Counsel; Simpson, Thacher & Bartlett LLP

Janet M. Nadile is Counsel at Simpson, Thacher & Bartlett LLP.  Her practice focuses on a broad array of commercial law with an emphasis on issues regarding Articles 8 and 9 of the Uniform Commercial Code.  She advises lenders and borrowers on all aspects of drafting and negotiating collateral security documents in a wide variety of secured transactions, including credit facilities, asset based lending, secured bond transactions, project finance and funds finance.  She also advises on all matters involving collateral subject to the UCC and other statutes, frequently for the technology, media, telecommunications, automotive, healthcare and natural resources industries.  Janet created and conducts the Firm-wide CLE seminars on various aspects of secured lending.

Taryn Darling

Board Member, William H. Dwyer Inns of Court

Taryn began her career as a bankruptcy lawyer almost ten years ago.

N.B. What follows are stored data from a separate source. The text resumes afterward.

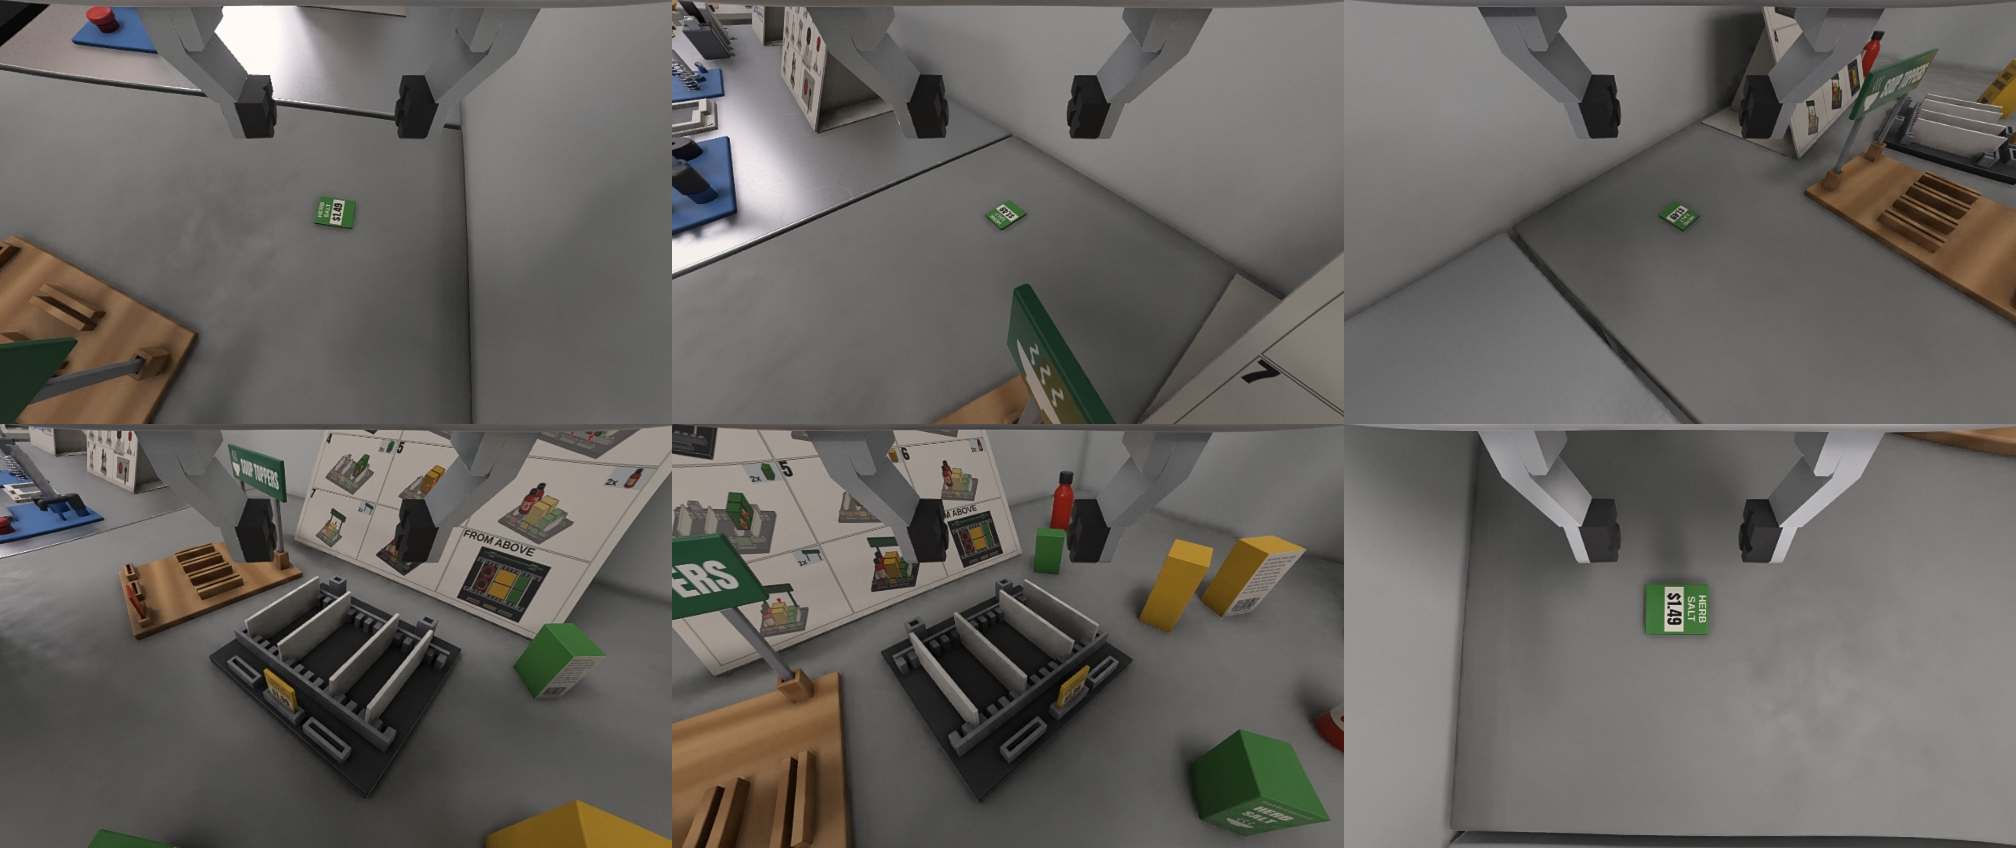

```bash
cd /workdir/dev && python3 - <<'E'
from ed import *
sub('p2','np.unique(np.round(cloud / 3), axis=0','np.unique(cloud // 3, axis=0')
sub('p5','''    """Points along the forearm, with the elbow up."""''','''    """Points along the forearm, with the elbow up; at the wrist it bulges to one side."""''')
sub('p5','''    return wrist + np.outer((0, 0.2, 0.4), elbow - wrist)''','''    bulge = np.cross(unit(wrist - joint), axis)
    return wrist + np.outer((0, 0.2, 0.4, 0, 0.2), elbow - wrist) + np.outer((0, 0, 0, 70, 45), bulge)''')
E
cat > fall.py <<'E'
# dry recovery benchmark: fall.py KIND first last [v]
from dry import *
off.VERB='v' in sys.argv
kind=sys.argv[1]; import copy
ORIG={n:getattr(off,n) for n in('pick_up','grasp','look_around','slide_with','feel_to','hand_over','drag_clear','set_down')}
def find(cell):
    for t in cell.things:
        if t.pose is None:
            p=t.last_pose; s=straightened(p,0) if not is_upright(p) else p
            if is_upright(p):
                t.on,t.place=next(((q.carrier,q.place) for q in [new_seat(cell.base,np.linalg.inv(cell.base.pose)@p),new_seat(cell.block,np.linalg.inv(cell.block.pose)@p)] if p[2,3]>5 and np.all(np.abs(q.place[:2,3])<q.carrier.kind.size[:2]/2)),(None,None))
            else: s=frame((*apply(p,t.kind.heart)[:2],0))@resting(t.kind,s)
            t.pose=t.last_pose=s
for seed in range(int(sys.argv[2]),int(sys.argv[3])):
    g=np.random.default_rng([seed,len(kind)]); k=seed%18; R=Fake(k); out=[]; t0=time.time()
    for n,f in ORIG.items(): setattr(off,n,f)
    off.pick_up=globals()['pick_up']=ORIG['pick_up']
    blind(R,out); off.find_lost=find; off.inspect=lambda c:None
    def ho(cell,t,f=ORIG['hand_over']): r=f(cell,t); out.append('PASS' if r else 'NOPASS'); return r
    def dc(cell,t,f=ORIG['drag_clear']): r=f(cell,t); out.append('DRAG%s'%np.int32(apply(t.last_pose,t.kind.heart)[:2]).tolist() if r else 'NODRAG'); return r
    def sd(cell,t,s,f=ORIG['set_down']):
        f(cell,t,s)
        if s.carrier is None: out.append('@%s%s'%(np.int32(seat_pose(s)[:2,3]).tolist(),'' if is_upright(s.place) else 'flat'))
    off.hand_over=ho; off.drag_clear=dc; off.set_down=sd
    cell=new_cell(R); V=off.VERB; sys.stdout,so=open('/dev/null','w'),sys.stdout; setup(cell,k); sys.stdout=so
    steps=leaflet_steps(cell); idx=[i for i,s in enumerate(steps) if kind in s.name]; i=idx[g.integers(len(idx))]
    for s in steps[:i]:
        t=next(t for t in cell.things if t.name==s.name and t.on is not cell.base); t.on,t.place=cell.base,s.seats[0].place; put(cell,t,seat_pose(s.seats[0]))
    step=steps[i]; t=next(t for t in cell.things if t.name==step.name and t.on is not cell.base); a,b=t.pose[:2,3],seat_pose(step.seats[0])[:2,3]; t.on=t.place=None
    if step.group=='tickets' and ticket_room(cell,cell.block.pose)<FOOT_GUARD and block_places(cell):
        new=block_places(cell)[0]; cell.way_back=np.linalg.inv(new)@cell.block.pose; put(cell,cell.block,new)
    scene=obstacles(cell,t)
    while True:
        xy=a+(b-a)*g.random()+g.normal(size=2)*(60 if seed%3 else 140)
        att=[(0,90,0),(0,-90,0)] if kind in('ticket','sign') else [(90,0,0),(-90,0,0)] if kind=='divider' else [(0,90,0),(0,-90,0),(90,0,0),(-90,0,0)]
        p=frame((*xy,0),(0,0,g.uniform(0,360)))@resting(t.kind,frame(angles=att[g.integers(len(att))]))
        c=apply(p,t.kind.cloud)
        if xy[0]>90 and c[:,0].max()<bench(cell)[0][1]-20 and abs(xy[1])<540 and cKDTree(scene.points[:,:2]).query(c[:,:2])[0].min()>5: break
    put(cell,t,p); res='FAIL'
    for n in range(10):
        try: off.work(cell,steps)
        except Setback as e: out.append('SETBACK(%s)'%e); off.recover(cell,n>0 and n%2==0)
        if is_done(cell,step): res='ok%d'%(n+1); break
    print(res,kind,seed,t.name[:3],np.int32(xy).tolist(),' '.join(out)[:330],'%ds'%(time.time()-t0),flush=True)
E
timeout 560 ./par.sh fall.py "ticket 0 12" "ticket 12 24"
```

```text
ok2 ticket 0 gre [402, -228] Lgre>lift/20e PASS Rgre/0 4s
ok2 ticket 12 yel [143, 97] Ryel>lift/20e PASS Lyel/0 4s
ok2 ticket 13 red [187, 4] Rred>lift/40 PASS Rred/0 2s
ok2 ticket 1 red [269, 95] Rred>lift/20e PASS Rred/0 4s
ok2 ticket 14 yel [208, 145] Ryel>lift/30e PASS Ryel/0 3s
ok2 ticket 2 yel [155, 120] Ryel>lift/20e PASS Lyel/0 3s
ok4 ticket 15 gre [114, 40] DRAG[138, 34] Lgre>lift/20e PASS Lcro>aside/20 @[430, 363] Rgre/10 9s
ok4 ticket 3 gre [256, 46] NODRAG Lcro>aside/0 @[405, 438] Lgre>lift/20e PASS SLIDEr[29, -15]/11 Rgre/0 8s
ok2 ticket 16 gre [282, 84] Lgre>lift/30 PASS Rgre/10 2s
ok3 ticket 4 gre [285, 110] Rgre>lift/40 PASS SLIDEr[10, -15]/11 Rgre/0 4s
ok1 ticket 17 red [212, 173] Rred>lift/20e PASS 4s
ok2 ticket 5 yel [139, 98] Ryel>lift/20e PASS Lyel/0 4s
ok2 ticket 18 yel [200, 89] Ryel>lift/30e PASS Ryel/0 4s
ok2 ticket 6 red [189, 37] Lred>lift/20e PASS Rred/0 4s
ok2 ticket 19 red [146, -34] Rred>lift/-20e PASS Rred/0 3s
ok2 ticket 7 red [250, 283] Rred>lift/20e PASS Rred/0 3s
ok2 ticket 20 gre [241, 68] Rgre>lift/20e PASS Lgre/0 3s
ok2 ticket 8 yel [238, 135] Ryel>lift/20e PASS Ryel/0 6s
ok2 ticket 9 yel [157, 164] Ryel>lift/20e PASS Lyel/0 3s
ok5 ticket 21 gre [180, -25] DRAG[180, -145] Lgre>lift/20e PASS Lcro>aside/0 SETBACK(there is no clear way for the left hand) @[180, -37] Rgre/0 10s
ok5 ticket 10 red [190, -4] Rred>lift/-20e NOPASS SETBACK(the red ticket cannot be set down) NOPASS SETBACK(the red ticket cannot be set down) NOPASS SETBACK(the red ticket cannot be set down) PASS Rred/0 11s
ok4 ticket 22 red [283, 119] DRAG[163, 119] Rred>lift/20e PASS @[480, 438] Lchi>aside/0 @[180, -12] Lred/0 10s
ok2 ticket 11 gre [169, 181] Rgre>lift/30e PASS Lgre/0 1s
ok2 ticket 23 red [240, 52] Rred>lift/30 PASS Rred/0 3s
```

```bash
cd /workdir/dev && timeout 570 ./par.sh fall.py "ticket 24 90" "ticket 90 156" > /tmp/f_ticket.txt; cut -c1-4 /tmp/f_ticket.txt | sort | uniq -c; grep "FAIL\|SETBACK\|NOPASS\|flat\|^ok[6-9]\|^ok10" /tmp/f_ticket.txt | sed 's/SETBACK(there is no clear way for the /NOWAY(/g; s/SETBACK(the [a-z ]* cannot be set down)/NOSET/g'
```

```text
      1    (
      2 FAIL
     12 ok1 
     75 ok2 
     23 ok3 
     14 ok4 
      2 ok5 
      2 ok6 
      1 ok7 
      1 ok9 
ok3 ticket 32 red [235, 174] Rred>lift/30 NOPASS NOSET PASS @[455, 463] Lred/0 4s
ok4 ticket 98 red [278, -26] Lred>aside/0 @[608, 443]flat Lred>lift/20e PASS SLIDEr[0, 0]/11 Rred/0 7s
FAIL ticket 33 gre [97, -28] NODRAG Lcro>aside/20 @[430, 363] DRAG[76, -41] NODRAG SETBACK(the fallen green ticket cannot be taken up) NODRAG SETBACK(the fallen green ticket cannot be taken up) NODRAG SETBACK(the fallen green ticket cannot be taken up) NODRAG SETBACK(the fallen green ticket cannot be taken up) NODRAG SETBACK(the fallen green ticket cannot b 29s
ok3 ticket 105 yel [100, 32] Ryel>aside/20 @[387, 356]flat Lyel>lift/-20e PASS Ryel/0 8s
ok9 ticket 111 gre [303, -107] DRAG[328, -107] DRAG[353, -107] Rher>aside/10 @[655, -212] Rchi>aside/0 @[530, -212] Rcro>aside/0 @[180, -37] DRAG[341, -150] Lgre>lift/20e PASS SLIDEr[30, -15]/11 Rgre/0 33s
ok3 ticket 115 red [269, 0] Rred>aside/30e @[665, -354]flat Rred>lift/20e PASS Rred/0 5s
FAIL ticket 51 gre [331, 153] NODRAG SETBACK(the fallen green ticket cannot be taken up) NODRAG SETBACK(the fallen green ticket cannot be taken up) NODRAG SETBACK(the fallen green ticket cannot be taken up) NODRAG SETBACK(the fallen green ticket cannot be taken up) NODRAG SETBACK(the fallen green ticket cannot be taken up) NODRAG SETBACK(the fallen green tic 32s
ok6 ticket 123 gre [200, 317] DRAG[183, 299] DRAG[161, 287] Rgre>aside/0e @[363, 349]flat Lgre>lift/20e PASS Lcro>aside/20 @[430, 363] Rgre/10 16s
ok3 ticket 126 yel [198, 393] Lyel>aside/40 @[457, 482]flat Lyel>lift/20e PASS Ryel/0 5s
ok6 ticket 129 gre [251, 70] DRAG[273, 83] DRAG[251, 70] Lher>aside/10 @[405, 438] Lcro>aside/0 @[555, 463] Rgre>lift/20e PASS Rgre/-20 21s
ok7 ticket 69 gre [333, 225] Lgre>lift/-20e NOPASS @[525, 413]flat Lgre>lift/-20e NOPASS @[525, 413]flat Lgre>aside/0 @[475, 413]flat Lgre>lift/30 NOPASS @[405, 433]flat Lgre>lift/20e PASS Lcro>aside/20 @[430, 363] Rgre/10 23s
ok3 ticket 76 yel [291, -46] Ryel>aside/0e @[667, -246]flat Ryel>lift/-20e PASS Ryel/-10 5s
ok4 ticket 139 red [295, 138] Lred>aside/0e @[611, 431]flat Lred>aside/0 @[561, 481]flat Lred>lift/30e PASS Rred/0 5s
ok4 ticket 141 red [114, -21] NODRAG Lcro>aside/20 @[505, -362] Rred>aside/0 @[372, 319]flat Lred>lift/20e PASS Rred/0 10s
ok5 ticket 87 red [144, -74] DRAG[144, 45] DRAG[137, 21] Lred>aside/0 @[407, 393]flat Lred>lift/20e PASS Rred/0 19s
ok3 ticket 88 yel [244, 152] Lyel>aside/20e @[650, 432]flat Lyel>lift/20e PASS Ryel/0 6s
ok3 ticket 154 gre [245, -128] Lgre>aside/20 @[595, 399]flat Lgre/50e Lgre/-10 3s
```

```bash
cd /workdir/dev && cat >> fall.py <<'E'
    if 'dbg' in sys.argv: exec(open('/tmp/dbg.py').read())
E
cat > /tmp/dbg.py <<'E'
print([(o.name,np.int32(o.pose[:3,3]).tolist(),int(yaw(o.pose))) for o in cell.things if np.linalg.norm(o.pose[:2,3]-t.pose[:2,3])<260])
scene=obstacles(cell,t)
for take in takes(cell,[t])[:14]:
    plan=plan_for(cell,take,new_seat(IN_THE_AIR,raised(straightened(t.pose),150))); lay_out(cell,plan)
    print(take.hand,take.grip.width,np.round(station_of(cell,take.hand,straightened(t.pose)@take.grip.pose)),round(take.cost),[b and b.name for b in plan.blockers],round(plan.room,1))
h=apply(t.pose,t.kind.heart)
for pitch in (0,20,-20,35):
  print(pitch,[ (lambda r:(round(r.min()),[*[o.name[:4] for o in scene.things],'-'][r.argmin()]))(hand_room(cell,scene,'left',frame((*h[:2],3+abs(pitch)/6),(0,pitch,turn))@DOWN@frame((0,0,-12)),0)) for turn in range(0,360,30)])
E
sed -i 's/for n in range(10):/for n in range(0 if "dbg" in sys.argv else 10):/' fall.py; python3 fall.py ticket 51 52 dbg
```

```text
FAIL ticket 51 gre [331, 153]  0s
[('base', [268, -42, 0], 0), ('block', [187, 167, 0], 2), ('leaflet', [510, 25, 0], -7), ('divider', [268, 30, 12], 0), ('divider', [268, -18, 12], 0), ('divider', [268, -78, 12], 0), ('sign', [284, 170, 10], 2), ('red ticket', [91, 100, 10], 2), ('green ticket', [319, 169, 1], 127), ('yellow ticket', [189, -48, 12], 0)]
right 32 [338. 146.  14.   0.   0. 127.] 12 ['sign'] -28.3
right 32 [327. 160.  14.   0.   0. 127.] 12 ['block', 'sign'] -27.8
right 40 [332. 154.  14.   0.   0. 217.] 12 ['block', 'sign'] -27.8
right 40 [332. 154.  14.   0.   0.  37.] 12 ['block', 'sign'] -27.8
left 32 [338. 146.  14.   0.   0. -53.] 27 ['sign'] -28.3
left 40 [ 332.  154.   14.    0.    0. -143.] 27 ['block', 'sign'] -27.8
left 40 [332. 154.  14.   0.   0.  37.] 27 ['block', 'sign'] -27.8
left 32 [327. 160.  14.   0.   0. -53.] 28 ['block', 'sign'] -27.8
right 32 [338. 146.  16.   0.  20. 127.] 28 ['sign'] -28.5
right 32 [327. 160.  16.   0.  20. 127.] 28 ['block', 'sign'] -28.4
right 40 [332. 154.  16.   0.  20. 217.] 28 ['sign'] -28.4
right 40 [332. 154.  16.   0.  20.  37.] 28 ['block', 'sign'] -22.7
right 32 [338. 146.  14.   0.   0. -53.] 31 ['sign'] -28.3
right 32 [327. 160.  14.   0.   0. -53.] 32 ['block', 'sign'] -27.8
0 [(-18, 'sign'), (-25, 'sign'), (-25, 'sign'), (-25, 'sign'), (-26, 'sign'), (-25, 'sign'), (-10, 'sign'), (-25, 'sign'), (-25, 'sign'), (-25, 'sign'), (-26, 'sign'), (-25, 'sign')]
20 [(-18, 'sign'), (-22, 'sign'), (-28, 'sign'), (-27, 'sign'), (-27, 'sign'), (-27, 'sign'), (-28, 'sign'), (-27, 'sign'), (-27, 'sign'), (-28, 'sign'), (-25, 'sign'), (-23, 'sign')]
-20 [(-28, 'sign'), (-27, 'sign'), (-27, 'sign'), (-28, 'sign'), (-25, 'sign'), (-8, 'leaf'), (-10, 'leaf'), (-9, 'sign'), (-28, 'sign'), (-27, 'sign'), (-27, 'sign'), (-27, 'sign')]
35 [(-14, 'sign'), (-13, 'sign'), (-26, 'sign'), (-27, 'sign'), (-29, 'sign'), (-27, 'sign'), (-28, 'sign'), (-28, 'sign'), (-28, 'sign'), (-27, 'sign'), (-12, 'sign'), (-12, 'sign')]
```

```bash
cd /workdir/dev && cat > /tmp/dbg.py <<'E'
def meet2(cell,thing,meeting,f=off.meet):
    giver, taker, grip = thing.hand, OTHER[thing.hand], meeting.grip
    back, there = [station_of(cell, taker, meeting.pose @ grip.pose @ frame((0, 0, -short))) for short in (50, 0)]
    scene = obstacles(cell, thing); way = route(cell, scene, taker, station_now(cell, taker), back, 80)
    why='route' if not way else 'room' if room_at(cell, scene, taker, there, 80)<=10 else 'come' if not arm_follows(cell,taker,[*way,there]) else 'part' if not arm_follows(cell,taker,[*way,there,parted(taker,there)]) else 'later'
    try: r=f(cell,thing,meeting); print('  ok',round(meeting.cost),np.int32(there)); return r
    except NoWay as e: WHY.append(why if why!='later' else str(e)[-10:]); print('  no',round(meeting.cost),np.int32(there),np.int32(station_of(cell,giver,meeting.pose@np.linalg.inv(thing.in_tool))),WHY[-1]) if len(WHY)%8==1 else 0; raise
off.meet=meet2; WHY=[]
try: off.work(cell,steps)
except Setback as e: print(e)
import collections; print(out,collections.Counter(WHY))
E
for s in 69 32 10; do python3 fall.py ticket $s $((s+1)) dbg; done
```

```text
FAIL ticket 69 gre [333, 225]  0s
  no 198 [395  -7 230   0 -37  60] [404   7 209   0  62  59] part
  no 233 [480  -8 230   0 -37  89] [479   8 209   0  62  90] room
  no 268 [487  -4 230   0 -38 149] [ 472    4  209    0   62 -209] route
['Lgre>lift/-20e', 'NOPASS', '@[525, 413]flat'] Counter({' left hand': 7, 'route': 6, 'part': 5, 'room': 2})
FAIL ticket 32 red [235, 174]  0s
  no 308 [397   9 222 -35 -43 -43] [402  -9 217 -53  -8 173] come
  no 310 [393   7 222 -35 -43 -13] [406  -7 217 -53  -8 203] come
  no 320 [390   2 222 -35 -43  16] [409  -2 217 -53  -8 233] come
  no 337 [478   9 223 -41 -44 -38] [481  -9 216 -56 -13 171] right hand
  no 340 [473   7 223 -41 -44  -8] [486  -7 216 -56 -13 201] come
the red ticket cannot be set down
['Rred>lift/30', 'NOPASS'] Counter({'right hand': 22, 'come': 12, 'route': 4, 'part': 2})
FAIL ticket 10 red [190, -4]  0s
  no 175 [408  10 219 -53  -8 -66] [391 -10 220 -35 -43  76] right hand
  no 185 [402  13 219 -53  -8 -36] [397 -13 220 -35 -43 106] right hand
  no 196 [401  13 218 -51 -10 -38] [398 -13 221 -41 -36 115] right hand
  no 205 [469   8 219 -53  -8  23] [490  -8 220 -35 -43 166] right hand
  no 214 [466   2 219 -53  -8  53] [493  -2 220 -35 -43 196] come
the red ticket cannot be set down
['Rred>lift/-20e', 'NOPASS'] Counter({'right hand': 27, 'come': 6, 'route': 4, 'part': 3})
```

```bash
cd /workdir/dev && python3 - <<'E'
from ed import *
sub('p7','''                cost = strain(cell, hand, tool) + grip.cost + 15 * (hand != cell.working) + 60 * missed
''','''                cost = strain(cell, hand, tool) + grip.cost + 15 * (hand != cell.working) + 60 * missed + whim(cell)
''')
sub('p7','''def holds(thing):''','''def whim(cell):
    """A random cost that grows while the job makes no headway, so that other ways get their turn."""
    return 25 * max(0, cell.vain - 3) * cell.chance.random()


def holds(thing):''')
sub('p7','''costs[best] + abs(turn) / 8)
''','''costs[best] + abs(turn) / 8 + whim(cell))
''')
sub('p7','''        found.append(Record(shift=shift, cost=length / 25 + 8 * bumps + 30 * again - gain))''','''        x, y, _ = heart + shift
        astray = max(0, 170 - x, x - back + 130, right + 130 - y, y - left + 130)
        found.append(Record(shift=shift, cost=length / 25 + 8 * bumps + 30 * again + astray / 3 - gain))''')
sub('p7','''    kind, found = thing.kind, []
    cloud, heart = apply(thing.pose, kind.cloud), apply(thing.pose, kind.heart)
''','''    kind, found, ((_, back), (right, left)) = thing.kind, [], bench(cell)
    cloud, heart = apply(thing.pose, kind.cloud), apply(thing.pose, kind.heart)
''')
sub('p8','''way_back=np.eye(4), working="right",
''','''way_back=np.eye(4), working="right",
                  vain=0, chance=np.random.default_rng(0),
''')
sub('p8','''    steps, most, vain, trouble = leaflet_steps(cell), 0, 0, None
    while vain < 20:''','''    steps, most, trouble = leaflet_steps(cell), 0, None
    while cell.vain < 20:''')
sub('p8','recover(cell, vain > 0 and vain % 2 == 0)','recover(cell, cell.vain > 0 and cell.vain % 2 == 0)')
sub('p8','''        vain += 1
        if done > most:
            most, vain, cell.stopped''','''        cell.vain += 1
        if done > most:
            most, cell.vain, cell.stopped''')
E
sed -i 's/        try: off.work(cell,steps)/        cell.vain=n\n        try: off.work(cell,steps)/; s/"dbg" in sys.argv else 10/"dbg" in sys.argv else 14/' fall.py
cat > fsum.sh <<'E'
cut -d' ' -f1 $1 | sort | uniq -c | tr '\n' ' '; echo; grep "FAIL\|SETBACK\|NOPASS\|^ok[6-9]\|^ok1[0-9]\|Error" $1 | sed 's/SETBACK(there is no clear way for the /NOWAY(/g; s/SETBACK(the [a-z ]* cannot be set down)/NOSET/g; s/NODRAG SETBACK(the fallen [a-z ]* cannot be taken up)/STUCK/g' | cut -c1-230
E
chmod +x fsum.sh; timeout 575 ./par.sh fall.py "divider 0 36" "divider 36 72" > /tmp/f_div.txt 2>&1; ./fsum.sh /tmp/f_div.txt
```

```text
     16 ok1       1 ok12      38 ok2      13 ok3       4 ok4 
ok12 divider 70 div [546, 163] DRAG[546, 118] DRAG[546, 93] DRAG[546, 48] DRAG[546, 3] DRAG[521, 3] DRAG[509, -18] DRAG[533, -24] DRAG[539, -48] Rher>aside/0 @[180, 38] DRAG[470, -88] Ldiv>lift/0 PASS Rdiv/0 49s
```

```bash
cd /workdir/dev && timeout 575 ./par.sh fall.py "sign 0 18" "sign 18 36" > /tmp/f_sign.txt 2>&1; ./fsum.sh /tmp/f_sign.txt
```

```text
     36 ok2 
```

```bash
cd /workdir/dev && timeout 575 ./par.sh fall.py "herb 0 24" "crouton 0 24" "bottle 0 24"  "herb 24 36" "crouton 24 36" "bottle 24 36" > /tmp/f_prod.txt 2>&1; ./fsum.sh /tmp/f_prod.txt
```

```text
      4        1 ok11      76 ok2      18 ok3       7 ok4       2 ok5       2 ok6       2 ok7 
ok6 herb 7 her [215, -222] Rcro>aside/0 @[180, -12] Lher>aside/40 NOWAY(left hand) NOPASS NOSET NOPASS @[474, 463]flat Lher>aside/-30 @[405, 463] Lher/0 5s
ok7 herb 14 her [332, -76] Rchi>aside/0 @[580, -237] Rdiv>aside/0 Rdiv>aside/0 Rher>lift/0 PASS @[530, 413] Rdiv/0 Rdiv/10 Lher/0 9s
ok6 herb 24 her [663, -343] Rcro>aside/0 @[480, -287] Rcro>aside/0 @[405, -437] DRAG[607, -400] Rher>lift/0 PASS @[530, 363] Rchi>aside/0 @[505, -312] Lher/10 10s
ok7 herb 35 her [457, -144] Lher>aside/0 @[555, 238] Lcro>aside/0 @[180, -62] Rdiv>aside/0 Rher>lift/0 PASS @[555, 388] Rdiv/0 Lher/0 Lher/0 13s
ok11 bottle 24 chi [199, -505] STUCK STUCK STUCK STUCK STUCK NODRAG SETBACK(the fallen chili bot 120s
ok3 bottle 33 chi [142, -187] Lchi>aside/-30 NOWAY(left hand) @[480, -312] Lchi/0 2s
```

Her practice includes reorganization, insolvency, receivership, work-outs, and bankruptcy and all related litigation. Taryn has litigated at the trial level and appellate level on behalf of her clients in a number of adversary proceedings and in consumer protection litigation. Taryn’s clients include individuals, business owners, and closely held corporations and businesses. Her breadth of experience in the area of bankruptcy and insolvency enables her to take a preventive approach when clients come to her at the outset of a problem. Taryn develops creative solutions to mitigate the impact or consequences when it becomes clear that a bankruptcy or receivership is the best course of action.